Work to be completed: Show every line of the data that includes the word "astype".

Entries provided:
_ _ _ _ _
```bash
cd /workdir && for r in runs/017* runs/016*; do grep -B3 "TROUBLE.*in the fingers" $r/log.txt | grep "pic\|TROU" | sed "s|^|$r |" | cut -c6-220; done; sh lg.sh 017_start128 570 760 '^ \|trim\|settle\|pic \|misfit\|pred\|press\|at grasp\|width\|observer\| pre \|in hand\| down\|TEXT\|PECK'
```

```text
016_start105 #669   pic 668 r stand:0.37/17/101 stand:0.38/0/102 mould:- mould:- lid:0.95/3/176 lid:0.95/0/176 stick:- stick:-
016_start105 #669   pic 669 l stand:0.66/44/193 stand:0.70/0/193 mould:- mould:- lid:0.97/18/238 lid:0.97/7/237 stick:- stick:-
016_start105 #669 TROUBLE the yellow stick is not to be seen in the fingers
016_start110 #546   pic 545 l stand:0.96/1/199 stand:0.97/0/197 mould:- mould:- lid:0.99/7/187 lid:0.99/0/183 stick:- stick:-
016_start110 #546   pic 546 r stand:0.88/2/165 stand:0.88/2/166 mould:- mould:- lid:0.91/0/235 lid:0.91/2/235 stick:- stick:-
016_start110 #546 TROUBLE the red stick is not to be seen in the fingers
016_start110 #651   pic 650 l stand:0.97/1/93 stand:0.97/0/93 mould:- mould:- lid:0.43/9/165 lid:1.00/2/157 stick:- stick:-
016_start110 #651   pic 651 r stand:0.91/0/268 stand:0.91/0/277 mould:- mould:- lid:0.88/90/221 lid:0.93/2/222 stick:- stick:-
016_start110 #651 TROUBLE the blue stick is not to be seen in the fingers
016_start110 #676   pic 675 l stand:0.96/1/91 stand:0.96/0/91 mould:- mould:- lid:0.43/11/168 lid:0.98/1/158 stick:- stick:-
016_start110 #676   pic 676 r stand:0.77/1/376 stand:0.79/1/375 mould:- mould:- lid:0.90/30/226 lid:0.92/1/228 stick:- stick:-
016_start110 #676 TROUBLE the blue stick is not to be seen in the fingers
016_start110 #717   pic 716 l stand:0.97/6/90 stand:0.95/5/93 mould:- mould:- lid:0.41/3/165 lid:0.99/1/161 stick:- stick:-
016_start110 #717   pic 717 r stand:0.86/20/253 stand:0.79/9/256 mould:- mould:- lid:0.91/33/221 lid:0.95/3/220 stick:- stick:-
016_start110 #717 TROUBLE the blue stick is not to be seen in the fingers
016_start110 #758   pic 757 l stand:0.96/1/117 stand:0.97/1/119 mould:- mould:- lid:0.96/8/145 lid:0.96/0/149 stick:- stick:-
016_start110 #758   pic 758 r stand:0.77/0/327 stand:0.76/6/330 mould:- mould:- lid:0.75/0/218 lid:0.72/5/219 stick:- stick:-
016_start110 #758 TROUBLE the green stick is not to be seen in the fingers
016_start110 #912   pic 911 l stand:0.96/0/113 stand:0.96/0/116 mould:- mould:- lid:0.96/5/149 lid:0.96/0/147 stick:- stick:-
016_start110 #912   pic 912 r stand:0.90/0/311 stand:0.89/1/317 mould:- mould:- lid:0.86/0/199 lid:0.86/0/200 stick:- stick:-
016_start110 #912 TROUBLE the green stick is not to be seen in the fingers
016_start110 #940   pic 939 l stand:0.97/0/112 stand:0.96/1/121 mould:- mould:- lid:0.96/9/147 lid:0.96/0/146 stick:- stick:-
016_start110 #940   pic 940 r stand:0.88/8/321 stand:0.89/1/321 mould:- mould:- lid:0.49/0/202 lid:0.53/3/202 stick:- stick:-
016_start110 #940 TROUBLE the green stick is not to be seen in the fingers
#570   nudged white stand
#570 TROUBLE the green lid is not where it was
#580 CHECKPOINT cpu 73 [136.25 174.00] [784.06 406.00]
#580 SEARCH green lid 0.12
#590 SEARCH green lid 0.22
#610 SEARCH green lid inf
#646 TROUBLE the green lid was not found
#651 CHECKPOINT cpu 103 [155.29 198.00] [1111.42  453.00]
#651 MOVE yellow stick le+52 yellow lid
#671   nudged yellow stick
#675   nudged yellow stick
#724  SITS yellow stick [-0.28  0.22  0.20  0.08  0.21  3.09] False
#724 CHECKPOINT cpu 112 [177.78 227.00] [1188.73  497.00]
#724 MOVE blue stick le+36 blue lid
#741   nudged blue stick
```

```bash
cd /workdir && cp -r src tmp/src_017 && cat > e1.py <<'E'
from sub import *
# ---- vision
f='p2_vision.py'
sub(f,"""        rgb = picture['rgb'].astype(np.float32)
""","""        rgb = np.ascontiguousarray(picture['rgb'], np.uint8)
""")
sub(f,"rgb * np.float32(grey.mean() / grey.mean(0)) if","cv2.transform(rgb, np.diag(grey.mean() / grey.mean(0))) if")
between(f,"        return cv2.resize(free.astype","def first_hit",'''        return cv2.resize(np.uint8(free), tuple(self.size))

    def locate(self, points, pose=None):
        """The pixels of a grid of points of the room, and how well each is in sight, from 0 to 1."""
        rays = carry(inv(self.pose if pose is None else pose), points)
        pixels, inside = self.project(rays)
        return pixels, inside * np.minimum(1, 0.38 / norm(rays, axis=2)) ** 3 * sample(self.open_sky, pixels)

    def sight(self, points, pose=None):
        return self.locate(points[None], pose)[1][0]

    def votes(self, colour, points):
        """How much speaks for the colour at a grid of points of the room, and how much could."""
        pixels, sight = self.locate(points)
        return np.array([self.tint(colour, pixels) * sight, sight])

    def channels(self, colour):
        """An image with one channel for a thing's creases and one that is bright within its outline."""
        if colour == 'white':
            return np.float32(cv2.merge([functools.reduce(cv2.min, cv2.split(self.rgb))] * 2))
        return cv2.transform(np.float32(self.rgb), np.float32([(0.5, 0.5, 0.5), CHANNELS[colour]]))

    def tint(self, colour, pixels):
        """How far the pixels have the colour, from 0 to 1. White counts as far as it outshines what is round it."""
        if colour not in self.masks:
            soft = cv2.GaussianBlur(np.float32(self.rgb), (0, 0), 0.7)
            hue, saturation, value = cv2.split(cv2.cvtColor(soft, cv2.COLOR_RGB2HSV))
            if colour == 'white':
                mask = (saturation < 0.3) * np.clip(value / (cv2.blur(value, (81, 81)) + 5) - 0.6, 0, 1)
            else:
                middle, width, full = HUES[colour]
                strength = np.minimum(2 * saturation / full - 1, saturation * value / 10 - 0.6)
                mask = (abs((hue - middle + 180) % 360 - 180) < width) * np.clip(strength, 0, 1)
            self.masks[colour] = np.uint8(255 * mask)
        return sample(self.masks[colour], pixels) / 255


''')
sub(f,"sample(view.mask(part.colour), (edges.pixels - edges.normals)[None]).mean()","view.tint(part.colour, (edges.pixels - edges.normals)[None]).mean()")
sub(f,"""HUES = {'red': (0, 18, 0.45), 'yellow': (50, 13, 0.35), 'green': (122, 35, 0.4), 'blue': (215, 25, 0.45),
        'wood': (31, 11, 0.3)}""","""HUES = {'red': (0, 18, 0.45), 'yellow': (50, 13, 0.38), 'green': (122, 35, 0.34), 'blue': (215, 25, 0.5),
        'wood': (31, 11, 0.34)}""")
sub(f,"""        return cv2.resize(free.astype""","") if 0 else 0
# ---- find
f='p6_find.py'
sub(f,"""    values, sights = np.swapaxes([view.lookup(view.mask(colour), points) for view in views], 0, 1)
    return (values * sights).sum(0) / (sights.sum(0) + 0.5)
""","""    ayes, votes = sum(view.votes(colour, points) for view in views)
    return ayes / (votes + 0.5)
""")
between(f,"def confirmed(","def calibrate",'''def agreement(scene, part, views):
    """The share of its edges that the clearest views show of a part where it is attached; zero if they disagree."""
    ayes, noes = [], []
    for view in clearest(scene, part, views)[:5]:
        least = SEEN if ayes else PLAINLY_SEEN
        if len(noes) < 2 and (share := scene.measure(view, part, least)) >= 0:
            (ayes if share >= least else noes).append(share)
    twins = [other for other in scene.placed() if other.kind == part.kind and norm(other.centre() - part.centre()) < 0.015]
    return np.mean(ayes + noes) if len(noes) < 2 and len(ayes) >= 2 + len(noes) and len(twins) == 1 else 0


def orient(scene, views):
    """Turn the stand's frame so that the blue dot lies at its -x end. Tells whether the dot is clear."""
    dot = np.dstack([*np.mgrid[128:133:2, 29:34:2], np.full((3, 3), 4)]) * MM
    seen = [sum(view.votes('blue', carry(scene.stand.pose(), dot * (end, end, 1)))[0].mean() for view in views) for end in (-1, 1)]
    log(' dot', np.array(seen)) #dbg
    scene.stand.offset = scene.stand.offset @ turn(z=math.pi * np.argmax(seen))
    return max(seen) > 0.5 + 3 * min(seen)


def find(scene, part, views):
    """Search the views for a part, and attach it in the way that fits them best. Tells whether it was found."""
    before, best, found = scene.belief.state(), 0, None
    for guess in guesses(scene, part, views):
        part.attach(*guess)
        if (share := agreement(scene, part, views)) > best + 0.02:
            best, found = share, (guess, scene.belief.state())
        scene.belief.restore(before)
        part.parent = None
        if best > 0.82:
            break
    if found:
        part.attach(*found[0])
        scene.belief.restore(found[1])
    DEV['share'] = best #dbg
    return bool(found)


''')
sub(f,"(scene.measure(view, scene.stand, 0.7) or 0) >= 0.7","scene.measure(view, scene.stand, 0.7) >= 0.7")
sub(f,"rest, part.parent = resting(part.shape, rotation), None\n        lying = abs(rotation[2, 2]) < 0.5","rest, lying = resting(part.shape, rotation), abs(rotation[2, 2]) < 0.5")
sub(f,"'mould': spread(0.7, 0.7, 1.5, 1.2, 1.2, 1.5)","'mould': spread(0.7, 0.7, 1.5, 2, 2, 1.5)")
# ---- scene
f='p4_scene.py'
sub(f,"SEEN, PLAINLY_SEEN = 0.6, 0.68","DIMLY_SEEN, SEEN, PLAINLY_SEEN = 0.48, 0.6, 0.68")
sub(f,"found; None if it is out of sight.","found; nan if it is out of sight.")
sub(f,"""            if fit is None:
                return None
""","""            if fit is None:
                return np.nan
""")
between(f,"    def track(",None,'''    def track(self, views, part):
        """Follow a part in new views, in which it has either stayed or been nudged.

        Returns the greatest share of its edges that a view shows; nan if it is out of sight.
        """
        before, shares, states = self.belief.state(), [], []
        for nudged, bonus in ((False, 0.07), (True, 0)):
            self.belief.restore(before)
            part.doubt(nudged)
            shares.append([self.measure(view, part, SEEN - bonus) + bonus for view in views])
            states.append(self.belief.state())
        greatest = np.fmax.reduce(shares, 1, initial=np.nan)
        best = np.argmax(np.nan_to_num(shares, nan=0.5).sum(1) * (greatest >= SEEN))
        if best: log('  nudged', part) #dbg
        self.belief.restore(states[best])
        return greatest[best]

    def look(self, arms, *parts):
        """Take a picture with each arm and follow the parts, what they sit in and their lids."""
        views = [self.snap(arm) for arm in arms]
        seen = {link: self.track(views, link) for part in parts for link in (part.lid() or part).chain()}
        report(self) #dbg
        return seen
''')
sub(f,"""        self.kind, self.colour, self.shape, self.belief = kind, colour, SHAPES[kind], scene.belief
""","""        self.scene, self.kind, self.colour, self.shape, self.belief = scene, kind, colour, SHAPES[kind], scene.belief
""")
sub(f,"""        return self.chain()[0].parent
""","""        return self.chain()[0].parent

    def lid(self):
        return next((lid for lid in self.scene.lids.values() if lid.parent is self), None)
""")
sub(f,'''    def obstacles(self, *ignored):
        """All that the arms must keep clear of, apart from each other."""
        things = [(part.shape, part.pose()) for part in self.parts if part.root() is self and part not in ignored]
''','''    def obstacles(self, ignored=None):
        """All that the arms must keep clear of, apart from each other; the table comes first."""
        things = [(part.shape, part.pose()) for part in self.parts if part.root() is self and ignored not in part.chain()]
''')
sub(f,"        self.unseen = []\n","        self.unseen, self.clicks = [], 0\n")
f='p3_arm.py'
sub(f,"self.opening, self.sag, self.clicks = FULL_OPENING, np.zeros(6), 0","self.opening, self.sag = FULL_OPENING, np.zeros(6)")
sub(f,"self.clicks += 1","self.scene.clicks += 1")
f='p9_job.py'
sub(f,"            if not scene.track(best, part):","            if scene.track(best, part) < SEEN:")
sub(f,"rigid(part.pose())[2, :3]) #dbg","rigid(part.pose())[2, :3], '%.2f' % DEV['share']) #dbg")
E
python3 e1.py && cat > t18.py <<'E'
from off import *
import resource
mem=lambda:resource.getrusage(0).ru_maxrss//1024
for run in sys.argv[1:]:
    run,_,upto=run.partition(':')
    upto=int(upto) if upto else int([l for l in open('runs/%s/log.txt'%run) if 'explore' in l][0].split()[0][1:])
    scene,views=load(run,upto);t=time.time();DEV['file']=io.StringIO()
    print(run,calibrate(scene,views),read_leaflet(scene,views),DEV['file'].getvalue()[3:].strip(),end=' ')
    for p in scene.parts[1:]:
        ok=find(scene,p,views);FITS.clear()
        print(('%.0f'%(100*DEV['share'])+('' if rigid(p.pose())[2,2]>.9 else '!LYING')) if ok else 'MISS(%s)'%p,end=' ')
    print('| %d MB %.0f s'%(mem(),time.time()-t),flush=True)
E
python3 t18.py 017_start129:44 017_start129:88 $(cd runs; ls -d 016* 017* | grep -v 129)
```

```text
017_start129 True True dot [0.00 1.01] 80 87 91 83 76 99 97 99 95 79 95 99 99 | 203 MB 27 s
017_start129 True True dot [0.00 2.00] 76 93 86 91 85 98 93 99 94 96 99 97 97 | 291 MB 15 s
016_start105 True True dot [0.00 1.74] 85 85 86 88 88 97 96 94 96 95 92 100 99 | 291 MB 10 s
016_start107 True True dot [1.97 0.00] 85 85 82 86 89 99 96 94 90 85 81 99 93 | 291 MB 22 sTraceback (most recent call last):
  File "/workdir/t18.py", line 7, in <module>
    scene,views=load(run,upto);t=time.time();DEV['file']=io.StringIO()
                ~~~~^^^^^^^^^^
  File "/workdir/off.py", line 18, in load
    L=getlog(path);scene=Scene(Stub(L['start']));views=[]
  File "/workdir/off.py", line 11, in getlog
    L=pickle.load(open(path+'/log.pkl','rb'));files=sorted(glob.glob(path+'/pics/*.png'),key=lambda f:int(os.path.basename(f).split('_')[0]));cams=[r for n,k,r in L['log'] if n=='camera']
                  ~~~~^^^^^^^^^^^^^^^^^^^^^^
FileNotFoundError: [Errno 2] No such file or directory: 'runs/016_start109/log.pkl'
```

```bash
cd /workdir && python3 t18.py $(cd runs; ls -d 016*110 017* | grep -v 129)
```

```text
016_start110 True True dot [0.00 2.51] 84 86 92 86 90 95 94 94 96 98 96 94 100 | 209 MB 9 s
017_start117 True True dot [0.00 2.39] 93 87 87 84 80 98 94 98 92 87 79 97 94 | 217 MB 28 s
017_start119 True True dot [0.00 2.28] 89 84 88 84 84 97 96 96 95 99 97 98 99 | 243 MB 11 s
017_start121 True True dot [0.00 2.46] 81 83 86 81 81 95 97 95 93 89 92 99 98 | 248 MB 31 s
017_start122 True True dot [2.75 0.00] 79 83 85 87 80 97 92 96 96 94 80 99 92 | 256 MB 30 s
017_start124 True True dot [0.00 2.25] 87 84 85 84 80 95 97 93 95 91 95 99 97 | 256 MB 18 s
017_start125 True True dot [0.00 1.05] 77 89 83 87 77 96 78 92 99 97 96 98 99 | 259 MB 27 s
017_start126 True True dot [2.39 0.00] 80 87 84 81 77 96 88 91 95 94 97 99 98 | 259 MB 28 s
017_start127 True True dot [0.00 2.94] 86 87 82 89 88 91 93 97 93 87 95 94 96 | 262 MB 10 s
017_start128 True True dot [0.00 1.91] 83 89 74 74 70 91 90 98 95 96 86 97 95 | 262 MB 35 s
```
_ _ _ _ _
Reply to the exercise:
sub(f,"""        rgb = picture['rgb'].astype(np.float32)
between(f,"        return cv2.resize(free.astype","def first_hit",'''        return cv2.resize(np.uint8(free), tuple(self.size))
sub(f,"""        return cv2.resize(free.astype""","") if 0 else 0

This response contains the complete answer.